In short, this is somewhat of a distressed sale. Get this mess off our hands, you make the big cuts to get it profitable, and we’ll make money only if you can turn it around.

What we are seeing this week is confirmation of that last observation.

OPM Marketing

The core of the OPM business in most cases is the OPM provider spending up front money on marketing and recruitment to help build up online programs until they are profitable. What POLS (and now Boundless Learning) have done this year is massively cut their internal expenses, including marketing spending that schools rely upon.

The economics of this market - particularly for tuition revenue sharing models - makes sense when the market is growing and money is essentially free (low interest rates). In that case everyone can bet on future growth and profits instead of current profitability. As I have covered, the world has changed in three regards:

  • enrollments are declining, even with online master’s programs;

  • money is no longer free (meaning that investors want profitability as their primary metric); and

  • there is a full-on regulatory assault on the OPM market.

It makes perfect sense both that Pearson wanted out of this market segment that was hurting its overall growth plans, and that POLS (pre-sale) and Boundless Learning would need to cut expenses.

About the Lack of Severance

In June, Regent and Boundless Learning executives (and it is worth pointing out that the top leadership has not changed with the sale) changed corporate policy in two regards: no more 401(k) matching and no severance for layoffs. According to my sources, Boundless executives justified these change claiming that most American companies do the same thing (which is not accurate, particularly in the tech industry). And that was that.

When employees were notified about the layoffs, Boundless had already cut off the cameras and microphones on employee computers. Shortly after the notification, all access was cut off (email, internal systems, etc).

These were moves that clearly Pearson was unwilling or unable to make.

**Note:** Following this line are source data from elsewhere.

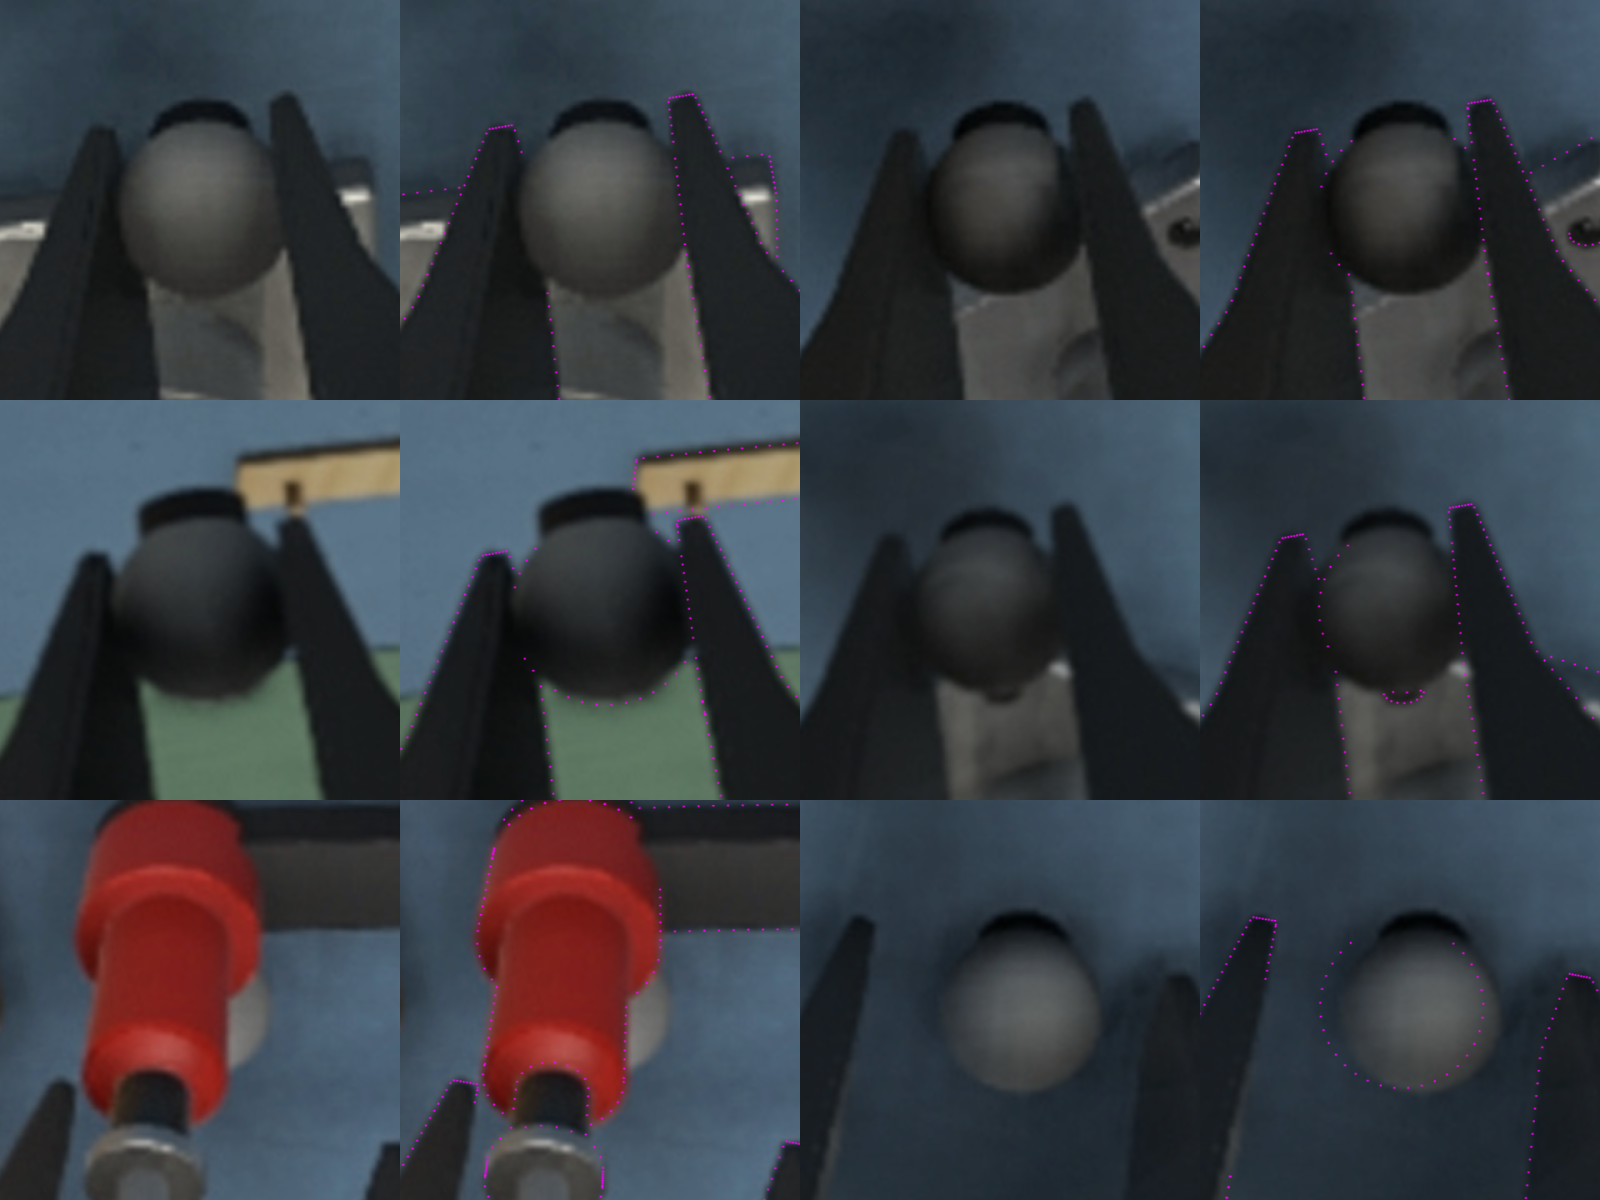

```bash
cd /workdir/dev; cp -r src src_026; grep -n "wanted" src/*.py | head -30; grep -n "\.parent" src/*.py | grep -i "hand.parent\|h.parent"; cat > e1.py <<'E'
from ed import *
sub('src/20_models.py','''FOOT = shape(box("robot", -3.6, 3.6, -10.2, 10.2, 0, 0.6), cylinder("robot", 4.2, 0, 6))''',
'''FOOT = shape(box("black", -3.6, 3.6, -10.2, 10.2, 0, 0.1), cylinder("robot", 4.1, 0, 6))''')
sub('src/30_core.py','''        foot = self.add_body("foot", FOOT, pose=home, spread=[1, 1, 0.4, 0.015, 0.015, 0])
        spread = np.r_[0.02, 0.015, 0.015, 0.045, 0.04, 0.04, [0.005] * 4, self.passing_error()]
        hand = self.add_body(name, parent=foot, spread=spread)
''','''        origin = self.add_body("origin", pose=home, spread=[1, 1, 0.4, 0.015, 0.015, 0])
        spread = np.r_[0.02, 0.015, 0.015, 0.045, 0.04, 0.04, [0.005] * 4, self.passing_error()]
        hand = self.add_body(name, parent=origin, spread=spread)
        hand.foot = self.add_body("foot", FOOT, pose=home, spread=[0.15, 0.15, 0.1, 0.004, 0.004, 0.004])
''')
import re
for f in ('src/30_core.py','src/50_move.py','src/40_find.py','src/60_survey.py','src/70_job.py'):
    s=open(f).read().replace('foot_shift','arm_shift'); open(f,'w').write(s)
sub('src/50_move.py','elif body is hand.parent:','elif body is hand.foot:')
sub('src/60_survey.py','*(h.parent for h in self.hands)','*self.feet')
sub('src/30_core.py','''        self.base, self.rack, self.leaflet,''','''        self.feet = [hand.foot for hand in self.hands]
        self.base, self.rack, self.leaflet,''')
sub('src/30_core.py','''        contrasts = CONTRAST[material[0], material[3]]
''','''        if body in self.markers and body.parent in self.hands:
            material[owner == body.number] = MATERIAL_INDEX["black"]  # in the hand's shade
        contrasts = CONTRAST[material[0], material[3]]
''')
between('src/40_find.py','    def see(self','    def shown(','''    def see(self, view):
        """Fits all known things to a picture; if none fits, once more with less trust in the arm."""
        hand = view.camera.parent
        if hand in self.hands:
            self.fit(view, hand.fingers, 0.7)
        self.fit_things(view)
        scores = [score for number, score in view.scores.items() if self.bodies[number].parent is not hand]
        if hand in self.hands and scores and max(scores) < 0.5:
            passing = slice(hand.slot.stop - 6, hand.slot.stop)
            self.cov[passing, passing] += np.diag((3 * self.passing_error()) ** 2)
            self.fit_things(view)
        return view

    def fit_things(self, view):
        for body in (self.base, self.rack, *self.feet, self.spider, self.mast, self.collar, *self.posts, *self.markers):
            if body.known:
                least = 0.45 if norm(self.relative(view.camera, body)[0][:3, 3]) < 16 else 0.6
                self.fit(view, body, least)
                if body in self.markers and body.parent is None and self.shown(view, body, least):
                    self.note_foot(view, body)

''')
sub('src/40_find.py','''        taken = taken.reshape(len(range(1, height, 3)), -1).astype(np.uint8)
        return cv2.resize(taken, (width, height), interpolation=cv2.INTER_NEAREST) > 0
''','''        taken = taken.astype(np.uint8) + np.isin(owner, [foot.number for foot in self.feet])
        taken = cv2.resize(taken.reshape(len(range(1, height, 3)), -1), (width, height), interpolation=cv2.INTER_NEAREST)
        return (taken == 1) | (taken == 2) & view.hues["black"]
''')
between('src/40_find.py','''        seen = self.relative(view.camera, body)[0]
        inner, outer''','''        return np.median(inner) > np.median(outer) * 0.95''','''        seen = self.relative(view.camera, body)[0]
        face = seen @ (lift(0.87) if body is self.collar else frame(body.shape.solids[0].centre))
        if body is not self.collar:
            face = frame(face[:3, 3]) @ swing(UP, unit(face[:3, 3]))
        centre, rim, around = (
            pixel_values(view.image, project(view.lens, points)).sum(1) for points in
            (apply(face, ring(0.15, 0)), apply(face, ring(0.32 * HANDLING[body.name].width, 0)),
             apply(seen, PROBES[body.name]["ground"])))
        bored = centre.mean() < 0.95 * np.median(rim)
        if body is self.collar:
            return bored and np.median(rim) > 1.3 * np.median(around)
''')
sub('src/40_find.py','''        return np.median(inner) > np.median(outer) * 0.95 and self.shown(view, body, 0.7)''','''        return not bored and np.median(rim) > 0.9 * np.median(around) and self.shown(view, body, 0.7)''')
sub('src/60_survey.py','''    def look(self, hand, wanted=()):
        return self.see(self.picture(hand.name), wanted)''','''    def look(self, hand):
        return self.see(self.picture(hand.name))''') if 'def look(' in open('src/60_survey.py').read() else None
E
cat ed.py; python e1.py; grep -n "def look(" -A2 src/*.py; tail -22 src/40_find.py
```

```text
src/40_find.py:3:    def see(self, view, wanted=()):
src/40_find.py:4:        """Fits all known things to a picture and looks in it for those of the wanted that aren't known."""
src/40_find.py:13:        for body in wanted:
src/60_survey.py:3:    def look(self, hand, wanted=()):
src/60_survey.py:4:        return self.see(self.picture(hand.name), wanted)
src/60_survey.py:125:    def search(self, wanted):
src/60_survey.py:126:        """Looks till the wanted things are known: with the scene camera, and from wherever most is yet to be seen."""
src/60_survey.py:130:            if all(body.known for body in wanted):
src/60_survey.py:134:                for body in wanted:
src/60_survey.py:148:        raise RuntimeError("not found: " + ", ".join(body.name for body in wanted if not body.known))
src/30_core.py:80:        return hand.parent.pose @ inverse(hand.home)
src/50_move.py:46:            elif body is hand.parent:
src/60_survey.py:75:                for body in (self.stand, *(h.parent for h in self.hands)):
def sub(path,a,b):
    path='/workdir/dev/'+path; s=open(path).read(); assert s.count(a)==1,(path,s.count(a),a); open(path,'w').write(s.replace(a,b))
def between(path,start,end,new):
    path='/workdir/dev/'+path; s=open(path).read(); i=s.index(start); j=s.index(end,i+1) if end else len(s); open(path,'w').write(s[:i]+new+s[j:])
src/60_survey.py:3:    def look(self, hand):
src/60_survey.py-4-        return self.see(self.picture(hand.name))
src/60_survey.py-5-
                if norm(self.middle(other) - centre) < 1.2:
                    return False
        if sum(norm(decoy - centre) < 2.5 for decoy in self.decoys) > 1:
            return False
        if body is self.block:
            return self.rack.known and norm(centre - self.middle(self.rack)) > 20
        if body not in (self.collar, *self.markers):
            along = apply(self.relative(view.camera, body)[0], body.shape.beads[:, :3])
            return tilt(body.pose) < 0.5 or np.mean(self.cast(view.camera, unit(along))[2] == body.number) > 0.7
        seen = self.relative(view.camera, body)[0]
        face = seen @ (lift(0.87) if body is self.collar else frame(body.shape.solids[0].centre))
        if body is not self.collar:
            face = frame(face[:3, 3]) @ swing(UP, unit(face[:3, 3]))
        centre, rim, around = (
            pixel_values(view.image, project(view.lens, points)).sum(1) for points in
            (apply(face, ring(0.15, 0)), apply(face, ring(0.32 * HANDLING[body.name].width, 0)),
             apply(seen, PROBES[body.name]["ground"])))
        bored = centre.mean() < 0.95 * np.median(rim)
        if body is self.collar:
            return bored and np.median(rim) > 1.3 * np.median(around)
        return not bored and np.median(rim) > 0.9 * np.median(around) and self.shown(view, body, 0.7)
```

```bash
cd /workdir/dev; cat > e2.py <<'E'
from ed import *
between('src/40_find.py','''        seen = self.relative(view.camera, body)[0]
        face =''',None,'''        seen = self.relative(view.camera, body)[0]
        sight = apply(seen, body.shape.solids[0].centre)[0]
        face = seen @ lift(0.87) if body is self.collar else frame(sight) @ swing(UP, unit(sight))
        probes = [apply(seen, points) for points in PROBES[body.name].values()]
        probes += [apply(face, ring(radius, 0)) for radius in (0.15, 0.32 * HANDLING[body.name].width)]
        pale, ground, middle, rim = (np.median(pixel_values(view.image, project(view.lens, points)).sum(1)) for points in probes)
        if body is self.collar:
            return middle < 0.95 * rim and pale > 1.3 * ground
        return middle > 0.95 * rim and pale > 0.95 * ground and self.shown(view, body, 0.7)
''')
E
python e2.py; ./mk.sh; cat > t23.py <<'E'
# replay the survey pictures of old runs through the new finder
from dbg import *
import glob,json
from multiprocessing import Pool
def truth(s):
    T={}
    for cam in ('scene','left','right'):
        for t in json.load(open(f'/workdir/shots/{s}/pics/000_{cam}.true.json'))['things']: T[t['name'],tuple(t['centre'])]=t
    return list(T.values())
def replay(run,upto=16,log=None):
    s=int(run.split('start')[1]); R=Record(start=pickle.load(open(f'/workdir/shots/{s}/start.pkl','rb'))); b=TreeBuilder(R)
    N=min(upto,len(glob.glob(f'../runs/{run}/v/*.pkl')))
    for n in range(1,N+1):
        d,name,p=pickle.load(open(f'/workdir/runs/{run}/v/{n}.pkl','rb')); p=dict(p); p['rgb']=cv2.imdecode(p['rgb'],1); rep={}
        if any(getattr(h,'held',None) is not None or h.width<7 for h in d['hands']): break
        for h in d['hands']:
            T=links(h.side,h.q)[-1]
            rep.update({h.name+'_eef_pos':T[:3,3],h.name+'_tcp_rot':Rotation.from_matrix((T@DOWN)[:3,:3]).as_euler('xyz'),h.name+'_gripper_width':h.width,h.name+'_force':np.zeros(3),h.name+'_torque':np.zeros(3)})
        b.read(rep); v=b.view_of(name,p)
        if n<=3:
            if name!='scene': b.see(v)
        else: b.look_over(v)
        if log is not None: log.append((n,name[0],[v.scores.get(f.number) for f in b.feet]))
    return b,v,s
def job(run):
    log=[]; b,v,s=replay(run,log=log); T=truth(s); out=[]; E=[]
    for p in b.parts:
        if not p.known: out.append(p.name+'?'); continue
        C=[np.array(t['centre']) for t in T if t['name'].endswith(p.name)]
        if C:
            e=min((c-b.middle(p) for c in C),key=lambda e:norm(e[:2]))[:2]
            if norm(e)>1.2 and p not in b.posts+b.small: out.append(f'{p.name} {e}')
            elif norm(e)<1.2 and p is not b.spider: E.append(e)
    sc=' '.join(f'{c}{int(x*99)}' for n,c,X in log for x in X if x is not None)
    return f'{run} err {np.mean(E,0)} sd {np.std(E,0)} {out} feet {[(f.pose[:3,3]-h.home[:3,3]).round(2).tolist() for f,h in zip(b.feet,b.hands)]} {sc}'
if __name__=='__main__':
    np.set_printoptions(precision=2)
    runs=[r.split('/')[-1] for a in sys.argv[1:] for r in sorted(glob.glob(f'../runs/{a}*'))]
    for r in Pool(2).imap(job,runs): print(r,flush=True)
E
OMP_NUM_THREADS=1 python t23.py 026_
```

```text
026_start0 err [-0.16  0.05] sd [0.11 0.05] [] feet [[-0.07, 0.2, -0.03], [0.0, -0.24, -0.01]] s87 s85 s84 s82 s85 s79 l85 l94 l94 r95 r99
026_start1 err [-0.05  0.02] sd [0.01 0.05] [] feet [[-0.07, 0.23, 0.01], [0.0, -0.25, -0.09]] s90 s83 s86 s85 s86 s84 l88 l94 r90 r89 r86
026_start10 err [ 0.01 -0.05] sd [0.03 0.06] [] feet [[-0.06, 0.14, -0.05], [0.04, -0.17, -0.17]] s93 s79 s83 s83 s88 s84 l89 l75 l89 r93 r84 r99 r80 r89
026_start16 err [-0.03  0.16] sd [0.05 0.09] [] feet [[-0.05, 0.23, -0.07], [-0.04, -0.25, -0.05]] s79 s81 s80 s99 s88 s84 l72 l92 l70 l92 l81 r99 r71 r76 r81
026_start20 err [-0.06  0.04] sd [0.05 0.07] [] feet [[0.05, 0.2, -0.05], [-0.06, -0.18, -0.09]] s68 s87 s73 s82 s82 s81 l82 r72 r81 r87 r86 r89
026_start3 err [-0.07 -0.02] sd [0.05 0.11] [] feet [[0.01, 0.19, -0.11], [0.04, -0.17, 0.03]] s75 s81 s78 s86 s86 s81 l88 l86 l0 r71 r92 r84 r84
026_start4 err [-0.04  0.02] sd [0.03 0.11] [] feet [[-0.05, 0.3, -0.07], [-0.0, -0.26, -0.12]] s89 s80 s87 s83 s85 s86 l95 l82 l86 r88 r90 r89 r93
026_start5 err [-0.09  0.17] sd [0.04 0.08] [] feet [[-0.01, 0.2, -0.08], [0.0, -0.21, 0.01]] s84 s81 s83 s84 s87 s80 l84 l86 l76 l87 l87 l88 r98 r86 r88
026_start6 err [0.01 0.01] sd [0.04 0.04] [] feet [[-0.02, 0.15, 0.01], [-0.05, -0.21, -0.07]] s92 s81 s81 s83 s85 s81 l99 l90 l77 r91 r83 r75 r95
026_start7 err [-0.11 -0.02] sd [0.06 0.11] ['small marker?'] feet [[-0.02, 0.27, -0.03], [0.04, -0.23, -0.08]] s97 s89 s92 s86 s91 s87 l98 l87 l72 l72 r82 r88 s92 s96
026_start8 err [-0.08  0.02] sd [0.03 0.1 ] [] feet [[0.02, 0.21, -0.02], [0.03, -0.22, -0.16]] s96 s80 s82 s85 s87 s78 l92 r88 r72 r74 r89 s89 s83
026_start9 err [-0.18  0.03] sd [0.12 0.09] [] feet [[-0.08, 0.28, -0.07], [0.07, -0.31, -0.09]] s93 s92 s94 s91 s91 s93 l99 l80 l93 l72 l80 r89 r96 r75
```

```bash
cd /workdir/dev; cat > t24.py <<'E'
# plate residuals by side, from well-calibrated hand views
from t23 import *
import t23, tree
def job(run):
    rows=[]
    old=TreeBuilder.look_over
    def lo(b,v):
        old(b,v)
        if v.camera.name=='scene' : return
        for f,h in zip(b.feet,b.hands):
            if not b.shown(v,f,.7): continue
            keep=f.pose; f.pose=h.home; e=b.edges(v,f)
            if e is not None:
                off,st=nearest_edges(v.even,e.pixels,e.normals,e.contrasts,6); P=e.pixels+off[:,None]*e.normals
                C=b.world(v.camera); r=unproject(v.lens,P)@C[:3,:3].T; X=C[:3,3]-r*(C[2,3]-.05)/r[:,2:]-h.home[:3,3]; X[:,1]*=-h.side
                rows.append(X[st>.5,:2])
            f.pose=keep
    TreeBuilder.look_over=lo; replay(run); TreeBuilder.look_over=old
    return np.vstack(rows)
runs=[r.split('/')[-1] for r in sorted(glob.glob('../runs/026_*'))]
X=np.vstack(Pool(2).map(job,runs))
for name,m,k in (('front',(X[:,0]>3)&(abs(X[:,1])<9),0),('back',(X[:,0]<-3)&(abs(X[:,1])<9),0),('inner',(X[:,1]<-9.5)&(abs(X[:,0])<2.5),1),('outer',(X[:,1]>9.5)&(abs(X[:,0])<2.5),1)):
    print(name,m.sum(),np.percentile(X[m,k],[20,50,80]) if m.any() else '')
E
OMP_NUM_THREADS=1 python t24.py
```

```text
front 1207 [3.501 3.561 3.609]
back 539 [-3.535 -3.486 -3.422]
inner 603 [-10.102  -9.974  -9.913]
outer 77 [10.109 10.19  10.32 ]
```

Based on TheLayoff discussions, it appears that Regent made similar moves at another portfolio company, Zulily. No severance, no payout for paid time off, no insurance coverage, mass meeting notification. These moves are deliberate and, I believe, part of the reason for the acquisition.

I understand the need for controlling costs and layoffs, but how a company handles these moves matters. And doing so with no notice and no severance is the wrong thing to do and reflects poorly on the character of leadership and ownership.

About the Lack of Branding

Typically there would be a big effort to rebrand the organization after a sale. Establish the brand, try to assure current clients that all is well, and to position the organization to try and obtain new clients. Yet none of that has been done in this case. I only found out that the sale was complete based on a footnote in Pearson’s half-year earnings release. The POLS page is still active on Pearson’s site, and Regent LP does not list Boundless Learning.

There is a preliminary page at LinkedIn, however, as well as a stub website.

Why would Boundless schedule the rebranding until more than a month after the sale was complete? One guess is that there are already two education-related companies named Boundless Learning. One is a center associated with Johns Hopkins University’s school of education, and the other is a tutoring company in the K-12 space. Clearly Boundless Learning the OPM company does not control the name, and there is overlap in the URLs. I wonder if Boundless simply did not do their branding and trademark research ahead of time, or is there some other reason for this gap in branding.

Pearson’s Hands

The reason that I believe Pearson is complicit in how the changes have been made is that the company still sells to higher education institutions, including the ones that were its OPM partners. And because Pearson agreed to a deal where its payment for the sale is directly based on these cuts: 27.5% of adjusted EBITDA - with little or no offset for the cost of the layoffs.

Expect more coverage here, including commentary on company strategy beyond cost-cutting and rebranding.